Goal: organize a pile of documents into topics without labels — separate lease clauses from NDA clauses, group similar contracts, triage a corpus before review.

kaos-ml-core provides classical ML over your content. Embed the documents (with the vendored static model, no download), then cluster the vectors with mini-batch k-means. Deterministic via a fixed seed, fully offline.

Terminal window
uv run examples/cluster-documents.py
examples/cluster-documents.py
#!/usr/bin/env -S uv run --script
# /// script
# requires-python = ">=3.13"
# dependencies = [
# "kaos-ml-core>=0.1.2,<0.2",
# "kaos-nlp-transformers[model2vec]>=0.1.5,<0.2",
# "numpy",
# ]
# ///
"""Cluster documents by topic — embeddings + k-means, offline.

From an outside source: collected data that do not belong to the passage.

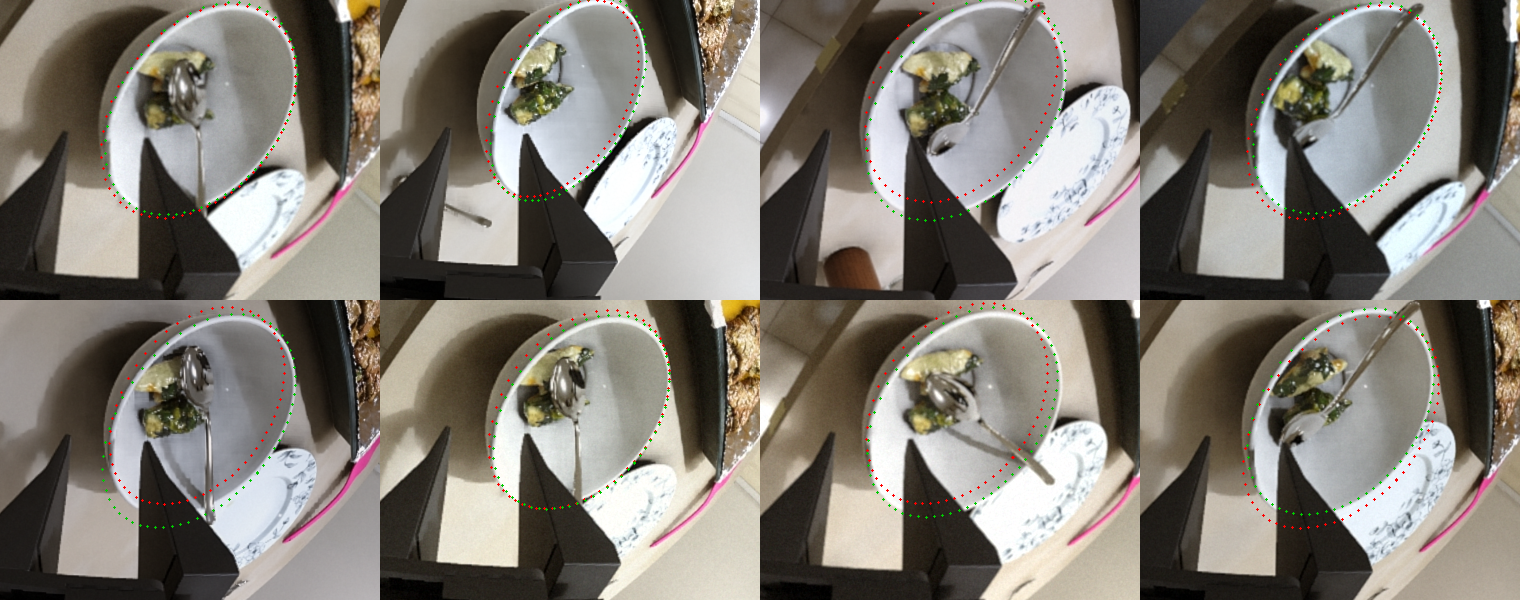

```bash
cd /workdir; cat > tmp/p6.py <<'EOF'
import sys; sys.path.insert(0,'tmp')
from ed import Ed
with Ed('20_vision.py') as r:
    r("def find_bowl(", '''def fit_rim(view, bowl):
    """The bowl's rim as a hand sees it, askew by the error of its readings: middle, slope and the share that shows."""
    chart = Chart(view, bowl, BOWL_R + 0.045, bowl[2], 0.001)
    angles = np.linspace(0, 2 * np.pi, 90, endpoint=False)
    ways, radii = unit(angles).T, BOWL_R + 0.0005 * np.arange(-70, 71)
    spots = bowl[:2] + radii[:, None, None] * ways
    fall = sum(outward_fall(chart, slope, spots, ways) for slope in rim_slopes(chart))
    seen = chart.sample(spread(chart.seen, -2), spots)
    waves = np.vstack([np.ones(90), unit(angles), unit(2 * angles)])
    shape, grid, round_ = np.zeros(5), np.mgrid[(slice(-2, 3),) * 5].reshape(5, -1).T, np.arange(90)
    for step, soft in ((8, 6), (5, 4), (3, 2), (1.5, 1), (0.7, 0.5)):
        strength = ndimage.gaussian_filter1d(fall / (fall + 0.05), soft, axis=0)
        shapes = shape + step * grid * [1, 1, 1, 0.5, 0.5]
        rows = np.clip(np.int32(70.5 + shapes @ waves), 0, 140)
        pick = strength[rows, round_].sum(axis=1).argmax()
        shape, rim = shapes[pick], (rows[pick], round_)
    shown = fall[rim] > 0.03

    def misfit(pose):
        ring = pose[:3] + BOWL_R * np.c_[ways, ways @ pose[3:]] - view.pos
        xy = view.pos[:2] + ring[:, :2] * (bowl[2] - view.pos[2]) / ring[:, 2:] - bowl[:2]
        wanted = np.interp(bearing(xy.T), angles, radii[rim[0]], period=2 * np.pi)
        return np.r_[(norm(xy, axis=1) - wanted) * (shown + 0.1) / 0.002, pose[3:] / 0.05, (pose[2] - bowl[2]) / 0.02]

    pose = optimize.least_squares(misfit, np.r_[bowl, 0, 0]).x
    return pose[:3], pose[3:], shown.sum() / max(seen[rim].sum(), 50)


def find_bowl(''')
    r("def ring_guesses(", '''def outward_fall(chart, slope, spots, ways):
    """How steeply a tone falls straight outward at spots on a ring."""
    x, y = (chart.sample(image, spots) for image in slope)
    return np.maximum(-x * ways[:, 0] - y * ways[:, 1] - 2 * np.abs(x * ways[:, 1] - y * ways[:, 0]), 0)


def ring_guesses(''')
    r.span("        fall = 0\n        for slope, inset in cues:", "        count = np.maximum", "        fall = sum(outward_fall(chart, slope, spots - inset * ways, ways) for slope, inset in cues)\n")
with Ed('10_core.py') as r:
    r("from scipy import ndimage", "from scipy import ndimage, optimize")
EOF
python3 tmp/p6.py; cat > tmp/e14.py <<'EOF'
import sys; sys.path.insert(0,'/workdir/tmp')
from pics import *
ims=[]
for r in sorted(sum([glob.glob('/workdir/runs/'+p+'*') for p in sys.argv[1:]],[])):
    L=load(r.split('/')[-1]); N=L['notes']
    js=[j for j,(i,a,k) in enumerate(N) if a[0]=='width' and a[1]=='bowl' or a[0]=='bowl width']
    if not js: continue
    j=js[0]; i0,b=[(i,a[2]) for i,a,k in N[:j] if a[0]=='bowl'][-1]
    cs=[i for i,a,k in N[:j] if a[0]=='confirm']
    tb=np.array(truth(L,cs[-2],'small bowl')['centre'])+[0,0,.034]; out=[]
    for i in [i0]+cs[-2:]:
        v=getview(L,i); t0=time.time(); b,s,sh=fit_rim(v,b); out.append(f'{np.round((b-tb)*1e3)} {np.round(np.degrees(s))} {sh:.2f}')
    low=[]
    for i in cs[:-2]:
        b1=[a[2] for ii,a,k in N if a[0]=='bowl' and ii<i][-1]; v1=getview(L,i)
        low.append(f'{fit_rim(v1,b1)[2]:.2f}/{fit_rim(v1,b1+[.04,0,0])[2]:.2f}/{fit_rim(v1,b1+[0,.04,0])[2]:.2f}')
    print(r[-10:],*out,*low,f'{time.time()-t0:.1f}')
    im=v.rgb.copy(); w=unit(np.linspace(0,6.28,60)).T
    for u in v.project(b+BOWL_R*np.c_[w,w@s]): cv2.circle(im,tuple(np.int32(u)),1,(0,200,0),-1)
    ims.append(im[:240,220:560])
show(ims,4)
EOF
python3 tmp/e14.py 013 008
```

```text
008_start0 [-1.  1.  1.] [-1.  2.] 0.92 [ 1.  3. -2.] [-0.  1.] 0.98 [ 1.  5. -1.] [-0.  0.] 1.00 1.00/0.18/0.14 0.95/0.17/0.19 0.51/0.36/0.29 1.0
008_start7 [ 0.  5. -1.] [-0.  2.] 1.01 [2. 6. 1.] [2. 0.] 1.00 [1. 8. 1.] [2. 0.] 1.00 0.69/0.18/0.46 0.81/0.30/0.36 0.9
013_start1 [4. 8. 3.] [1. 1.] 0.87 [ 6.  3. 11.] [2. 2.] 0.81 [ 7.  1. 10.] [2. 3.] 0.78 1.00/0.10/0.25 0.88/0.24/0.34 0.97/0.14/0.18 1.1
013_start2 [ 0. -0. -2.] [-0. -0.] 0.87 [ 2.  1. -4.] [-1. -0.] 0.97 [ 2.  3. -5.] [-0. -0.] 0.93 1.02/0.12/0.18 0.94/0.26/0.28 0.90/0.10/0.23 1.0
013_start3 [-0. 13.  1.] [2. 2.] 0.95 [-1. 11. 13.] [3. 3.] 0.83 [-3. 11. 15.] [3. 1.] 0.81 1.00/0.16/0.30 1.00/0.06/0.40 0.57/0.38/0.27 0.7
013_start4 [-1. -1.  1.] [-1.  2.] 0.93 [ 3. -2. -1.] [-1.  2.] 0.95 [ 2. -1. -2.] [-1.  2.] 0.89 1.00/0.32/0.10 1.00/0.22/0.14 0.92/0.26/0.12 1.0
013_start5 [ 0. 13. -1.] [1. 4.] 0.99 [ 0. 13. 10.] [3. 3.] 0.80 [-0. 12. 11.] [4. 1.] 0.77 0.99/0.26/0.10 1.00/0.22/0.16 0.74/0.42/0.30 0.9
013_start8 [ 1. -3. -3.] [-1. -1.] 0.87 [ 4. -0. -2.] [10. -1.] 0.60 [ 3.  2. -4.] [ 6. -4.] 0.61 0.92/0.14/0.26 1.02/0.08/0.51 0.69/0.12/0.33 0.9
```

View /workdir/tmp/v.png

`kaos-ml-core` provides classical ML over your content. Here we embed a handful
of documents (with the vendored static model, no download) and cluster them with
mini-batch k-means — automatically separating lease clauses from NDA clauses.
This is how you organize a corpus without labels. Deterministic via a fixed seed.
Run it:
uv run examples/cluster-documents.py
"""
from __future__ import annotations
import os
os.environ.setdefault("KAOS_NLP_TRANSFORMERS_OFFLINE", "1")

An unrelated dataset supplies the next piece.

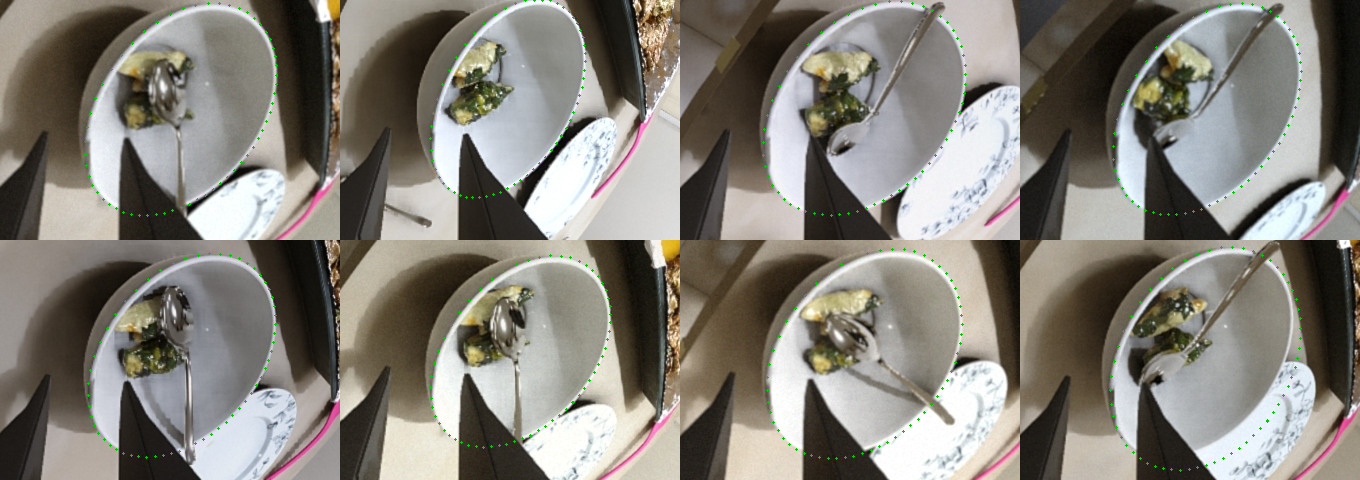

import numpy as np # noqa: E402
import kaos_nlp_transformers as knt # noqa: E402
from kaos_ml_core.cluster import minibatch_kmeans # noqa: E402
DOCS = [
"The lease term is five years with rent due monthly.", # lease
"Tenant pays rent each month under the lease agreement.", # lease
"Confidential information must be protected for three years.", # nda
"The receiving party shall keep all confidential data secret.", # nda
]
def main() -> list[int]:
model = knt.EmbeddingModel.load("minishlab/potion-base-8M")
features = np.asarray(model.embed(DOCS), dtype=np.float32)

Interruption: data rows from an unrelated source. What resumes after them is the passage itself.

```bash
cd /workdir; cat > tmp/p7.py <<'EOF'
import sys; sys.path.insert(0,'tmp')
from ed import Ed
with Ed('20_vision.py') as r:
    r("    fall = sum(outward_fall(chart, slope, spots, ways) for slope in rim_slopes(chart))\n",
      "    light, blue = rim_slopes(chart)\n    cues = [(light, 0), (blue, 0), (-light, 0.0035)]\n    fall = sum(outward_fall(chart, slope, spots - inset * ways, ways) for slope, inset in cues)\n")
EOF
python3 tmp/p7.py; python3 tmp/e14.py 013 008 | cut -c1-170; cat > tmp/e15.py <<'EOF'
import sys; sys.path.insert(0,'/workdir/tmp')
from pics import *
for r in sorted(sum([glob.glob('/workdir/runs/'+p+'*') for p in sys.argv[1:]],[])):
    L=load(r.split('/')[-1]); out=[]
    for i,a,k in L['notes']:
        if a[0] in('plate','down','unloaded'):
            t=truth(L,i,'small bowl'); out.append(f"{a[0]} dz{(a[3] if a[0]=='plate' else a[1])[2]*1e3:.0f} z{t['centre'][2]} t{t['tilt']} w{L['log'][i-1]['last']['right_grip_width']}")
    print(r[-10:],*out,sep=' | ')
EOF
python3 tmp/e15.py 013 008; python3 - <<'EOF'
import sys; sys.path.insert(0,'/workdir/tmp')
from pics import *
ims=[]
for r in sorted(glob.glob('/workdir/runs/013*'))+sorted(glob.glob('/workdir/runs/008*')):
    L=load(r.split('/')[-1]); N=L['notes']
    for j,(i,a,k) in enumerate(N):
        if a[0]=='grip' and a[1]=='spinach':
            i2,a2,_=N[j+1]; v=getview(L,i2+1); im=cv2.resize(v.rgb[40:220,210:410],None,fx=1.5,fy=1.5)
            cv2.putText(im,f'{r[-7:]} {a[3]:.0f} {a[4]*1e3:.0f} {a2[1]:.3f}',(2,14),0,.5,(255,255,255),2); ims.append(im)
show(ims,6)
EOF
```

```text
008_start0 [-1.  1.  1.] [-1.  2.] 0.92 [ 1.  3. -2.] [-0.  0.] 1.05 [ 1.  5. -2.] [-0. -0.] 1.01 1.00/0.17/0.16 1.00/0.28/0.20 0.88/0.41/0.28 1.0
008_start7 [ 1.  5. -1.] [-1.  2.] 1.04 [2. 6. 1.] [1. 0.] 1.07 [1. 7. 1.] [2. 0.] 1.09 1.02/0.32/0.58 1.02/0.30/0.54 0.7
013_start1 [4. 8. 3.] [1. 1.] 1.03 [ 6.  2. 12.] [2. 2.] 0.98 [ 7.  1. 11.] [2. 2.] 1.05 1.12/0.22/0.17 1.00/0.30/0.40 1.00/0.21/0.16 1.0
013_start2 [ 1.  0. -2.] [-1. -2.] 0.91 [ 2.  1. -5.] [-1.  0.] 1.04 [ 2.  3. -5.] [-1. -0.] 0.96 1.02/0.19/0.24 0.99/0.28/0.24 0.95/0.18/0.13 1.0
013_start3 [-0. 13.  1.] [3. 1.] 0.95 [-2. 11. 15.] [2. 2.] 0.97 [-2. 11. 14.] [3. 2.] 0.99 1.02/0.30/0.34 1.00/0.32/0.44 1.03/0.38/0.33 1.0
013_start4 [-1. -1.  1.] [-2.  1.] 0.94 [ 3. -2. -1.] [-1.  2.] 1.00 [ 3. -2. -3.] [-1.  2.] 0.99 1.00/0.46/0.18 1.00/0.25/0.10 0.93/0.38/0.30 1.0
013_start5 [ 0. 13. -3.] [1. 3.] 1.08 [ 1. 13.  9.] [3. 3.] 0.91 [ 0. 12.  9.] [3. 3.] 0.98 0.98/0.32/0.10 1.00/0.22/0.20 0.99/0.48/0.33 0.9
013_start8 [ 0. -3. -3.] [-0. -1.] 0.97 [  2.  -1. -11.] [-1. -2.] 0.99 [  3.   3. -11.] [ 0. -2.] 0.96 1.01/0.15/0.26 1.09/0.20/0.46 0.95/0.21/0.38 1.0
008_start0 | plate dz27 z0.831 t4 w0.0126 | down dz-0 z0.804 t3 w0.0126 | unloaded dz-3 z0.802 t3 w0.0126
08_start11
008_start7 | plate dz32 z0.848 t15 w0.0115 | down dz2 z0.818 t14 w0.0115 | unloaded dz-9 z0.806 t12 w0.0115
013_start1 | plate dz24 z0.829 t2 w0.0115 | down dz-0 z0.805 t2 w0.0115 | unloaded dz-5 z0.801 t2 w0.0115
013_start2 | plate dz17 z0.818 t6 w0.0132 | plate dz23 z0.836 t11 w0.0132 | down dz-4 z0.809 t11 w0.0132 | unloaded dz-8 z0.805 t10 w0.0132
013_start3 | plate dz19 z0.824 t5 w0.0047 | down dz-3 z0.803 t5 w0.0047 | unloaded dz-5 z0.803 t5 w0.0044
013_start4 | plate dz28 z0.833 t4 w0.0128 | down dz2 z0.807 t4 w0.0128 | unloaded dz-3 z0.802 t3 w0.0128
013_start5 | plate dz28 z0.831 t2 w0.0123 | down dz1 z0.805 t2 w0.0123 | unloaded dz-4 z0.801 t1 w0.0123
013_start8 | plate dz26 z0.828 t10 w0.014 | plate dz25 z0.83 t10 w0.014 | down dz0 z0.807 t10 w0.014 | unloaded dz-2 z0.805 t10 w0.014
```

result = minibatch_kmeans(features, n_clusters=2, random_state=0)
labels = result.labels.tolist()
print("document -> cluster:\n")
for doc, label in zip(DOCS, labels):
print(f" [{label}] {doc[:48]}...")
return labels
if __name__ == "__main__":
labels = main()
# The grouping is stable: the two lease docs land together, the two NDA docs
# land together, and the topics separate. (Cluster *ids* may vary; grouping
# doesn't.)
assert labels[0] == labels[1], "lease docs should cluster together"
assert labels[2] == labels[3], "NDA docs should cluster together"
assert labels[0] != labels[2], "lease and NDA should be different clusters"

What to notice

  • It composes two packages: embeddings (kaos-nlp-transformers) produce the feature matrix; kaos-ml-core clusters it. That’s the KAOS pattern — small packages that snap together.
  • The grouping is stable across runs (random_state=0); the cluster ids may swap, the grouping doesn’t.
  • kaos-ml-core also does feature extraction over the content AST, LLM-assisted labeling, and logistic-regression classification — the supervised path once you have labels.